После того как на первом уроке нам раздали расписание занятий и часть новых учебников, нас по очереди стали спрашивать, как мы провели лето. На втором уроке предстояли выборы в учком. В прошлом году от нашего класса в нем были мы с Сив, и я считал перевыборы чистой формальностью, заранее уверенный, что меня выберут снова, и тут вдруг поднял руку Эйвинн и заявил, что предлагает свою кандидатуру. Кандидатов набралось семь человек. Из-за того что среди них оказался Эйвинн, я нарушил негласное правило — никогда и ни при каких обстоятельствах не подавать голос за самого себя.

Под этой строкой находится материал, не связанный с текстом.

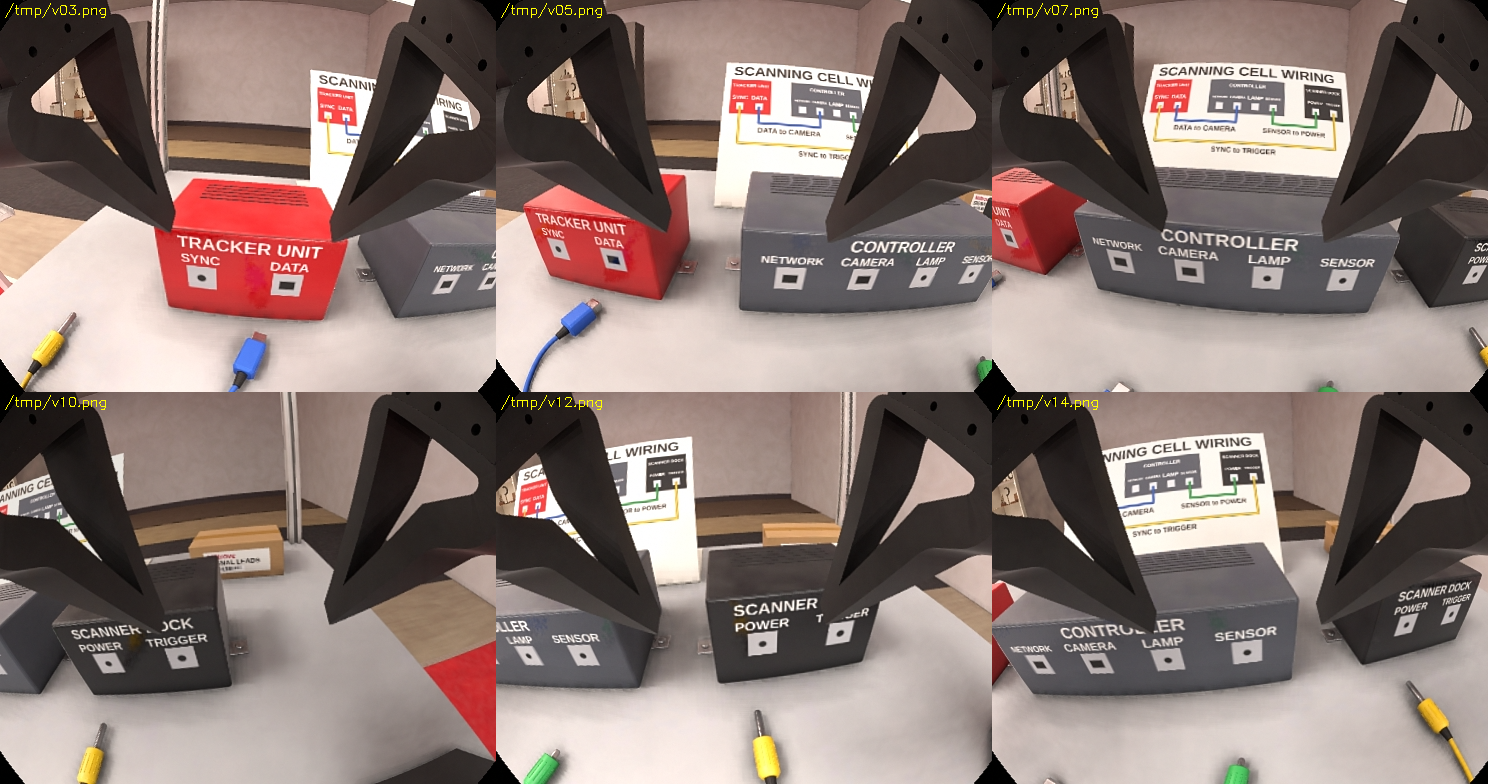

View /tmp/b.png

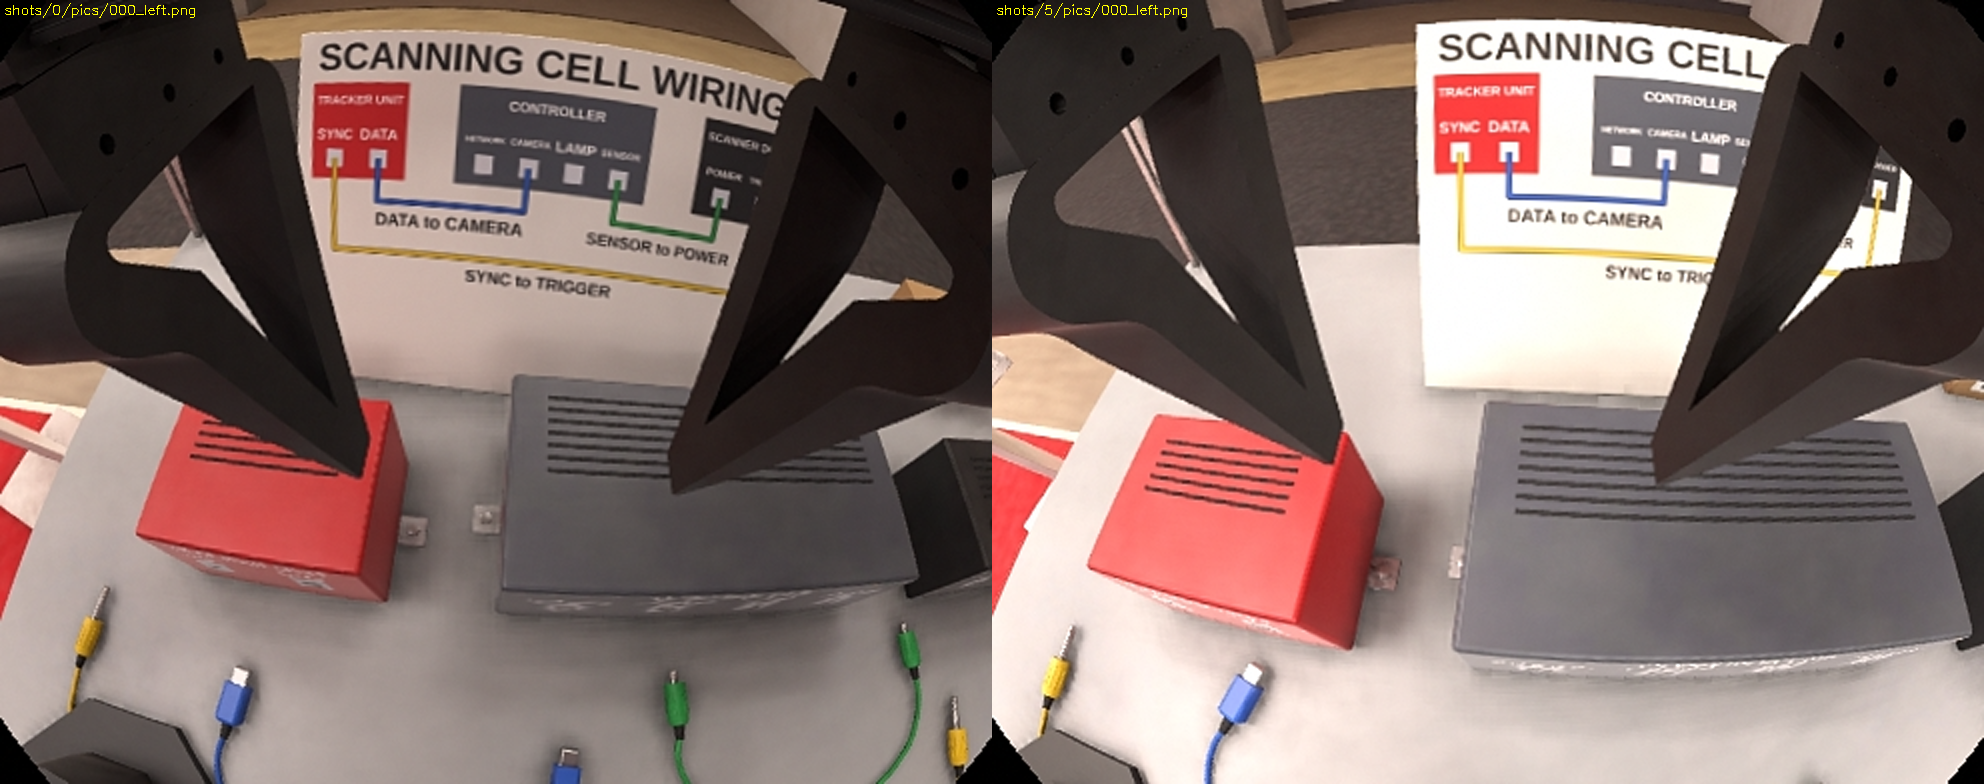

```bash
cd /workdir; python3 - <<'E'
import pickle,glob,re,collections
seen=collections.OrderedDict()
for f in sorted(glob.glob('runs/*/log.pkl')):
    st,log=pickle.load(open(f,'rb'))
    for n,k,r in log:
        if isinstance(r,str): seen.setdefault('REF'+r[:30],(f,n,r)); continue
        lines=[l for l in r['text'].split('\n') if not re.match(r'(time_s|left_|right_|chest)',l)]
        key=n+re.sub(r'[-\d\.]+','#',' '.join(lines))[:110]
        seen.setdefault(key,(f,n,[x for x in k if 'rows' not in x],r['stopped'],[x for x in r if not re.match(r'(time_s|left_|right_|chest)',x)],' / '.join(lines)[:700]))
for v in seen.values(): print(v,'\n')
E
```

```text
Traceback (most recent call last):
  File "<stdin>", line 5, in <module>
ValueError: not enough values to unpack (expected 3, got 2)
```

Я подумал, что голоса могут разделиться пополам, и тогда даже один голос может оказаться решающим. Все равно, если я проголосую сам за себя, никто не докопается. Голосование тайное, единственный человек, который увидит наши записки и сможет уличить меня по почерку, — это наша фрекен, а уж она-то меня не выдаст.
Как я жестоко ошибался!
Печатными буквами я написал на листке «КАРЛ УВЕ», свернул его и бросил в шапку, с которой нас обходила учительница. Она написала мелом на доске имена шести кандидатов, а затем вызвала не кого-нибудь, а Сёльви, чтобы та прочитала записки. Каждый раз, как Сёльви называла фамилию, фрекен ставила рядом с фамилией на доске крестик.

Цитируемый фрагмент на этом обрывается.